The Long wave (11–16 μm) spectrograph for the EChO M3 Mission Candidate study

  • N. E. Bowles
  • M. Tecza
  • J. K. Barstow
  • J. M. Temple
  • P. G. J. Irwin
  • L. N. Fletcher
  • S. Calcutt
  • J. Hurley
  • M. Ferlet
  • D. Freeman
Original Article

Abstract

The results for the design study of the Long Wave Infrared Module (LWIR), a goal spectroscopic channel for the EChO ESA medium class candidate mission, are presented. The requirements for the LWIR module were to provide coverage of the 11–16 μm spectral range at a moderate resolving power of at least R = 30, whilst minimising noise contributions above photon due to the thermal background of the EChO instrument and telescope, and astrophysical sources such as the zodiacal light. The study output module design is a KRS-6 prism spectrograph with aluminium mirror beam expander and coated germanium lenses for the final focusing elements.

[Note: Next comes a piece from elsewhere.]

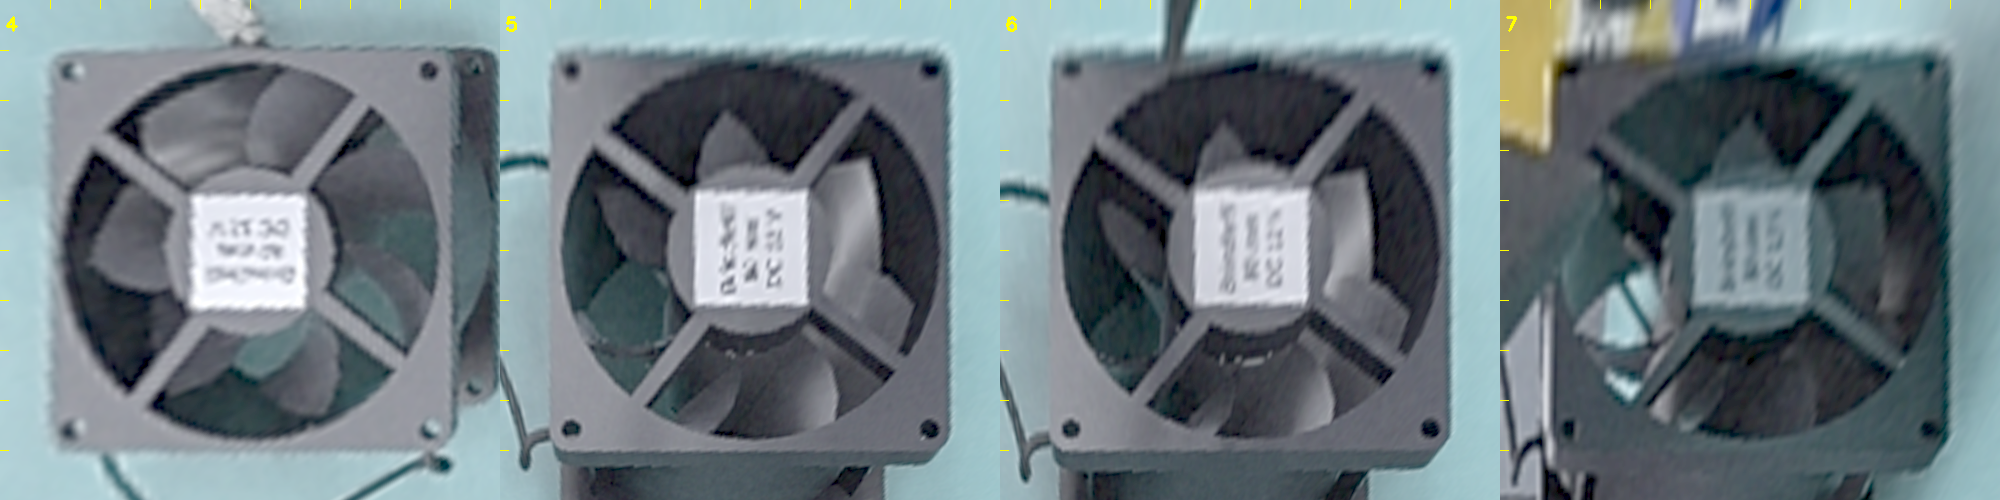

Thermal background considerations led to enclosing the beam in a baffle cooled to approximately 25–29 K. To minimise diffuse astrophysical background contributions due to the zodiacal light, anamorphic designs were considered in addition to the elliptical input beam provided by the EChO telescope. Given the requirement that measurements in this waveband place on the performance of the infrared detector array, an additional study on the likely scientific return with lower resolving power (R < 30) is included. If specific high priority molecules on moderately warm giant planets (e.g. CO2, H2O) are targeted, the LWIR channel can still provide improvements in determining the atmospheric temperature structure and molecular abundances. Thus, the inclusion of even a coarse-resolution (R≈10) LWIR module would still make an important contribution to measurements of exoplanet atmospheres made by EChO.

Keywords

EChO instrument Spectrometer Exoplanet transit spectroscopy 

Notes

Acknowledgments

Support for this work was provided by the United Kingdom Space Agency as part of UK EChO study team. We would also like to acknowledge the significant help and assistance provided throughout the study by the whole EChO team, especially B. Swinyard, P. Ecclestone, G. Tinetti and E. Pascale for many useful discussions.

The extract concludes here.